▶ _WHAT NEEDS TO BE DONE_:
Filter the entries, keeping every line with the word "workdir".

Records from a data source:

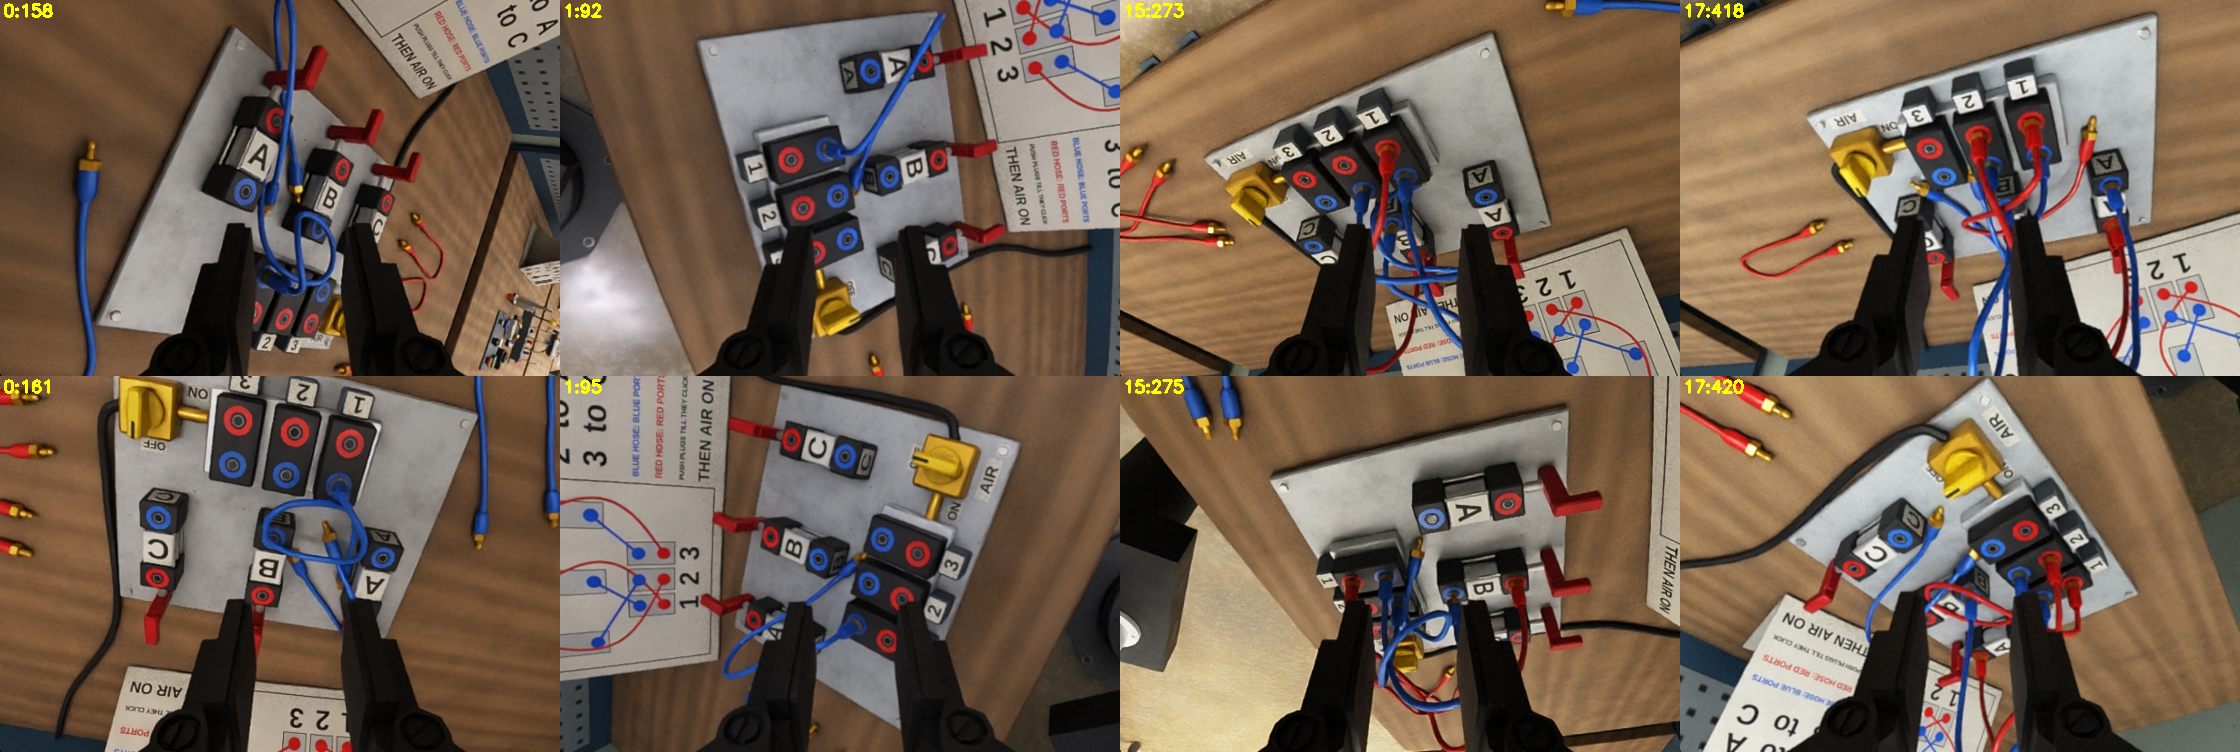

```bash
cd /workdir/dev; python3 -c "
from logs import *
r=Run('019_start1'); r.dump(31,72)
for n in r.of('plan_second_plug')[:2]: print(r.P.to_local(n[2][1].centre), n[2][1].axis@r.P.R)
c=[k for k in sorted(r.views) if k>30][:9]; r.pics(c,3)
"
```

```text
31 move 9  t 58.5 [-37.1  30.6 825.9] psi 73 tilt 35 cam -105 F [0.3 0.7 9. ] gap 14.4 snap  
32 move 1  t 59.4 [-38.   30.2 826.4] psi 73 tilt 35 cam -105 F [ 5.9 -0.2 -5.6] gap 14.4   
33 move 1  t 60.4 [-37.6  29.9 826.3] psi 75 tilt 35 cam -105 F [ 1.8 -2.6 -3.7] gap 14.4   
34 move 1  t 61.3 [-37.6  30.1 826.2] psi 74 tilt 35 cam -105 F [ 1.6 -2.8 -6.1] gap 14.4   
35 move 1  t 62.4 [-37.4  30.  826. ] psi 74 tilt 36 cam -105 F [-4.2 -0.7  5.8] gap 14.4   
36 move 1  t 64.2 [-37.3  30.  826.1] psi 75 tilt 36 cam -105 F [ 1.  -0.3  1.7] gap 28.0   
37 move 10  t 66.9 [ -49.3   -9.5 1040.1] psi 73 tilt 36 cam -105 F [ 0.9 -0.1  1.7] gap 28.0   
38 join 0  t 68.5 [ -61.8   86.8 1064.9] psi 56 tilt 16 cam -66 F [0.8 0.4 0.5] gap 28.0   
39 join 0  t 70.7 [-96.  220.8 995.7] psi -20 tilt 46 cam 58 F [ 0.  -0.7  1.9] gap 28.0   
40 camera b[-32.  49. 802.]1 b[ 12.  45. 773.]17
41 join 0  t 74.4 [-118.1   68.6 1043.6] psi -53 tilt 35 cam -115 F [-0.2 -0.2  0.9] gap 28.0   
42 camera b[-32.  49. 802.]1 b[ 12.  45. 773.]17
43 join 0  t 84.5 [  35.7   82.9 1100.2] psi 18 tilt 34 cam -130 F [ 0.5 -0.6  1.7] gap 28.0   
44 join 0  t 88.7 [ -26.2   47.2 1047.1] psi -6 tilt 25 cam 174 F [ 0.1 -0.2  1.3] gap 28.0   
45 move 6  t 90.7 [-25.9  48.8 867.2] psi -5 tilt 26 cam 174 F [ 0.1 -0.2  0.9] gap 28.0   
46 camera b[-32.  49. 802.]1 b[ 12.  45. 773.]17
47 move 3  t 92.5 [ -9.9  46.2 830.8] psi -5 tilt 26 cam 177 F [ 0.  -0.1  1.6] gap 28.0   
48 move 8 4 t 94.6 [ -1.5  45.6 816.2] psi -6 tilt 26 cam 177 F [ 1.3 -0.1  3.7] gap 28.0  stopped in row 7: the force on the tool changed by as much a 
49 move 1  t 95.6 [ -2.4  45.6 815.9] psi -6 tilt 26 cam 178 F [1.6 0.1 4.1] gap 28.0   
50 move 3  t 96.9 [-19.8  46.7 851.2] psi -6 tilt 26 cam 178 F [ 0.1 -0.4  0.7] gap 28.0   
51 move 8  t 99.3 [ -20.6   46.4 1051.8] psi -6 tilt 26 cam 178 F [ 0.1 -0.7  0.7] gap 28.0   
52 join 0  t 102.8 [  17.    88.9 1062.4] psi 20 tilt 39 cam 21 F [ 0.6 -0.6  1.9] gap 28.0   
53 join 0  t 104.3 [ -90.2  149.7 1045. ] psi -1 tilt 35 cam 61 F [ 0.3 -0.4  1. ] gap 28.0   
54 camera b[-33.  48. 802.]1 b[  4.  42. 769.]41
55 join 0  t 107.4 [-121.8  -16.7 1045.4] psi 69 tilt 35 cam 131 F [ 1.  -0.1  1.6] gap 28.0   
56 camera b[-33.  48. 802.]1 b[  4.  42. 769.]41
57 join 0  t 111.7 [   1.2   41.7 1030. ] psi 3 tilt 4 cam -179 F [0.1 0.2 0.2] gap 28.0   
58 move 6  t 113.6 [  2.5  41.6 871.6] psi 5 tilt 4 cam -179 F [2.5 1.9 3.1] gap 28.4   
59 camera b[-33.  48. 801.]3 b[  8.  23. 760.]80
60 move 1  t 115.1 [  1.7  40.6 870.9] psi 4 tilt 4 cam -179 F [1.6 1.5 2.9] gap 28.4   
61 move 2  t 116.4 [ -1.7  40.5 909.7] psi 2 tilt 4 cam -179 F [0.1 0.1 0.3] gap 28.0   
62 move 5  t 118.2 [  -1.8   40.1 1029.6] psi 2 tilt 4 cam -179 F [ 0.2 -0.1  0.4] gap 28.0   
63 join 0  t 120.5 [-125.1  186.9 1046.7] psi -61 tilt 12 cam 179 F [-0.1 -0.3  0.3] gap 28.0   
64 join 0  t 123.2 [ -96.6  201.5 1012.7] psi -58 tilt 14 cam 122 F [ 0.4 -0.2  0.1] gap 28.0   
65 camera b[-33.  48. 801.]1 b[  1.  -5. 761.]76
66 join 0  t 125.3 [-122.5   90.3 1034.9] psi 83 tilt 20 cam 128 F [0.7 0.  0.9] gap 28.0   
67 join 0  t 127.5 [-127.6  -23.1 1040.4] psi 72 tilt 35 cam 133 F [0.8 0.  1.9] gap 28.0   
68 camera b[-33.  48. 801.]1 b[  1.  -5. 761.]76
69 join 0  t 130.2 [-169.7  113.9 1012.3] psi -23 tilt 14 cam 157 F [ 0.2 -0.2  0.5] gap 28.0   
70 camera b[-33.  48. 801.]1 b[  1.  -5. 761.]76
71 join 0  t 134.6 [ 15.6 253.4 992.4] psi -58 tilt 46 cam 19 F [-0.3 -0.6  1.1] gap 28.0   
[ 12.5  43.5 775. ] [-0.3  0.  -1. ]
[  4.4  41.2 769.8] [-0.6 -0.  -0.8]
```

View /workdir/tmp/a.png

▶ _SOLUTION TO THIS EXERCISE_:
cd /workdir/dev; python3 -c "
View /workdir/tmp/a.png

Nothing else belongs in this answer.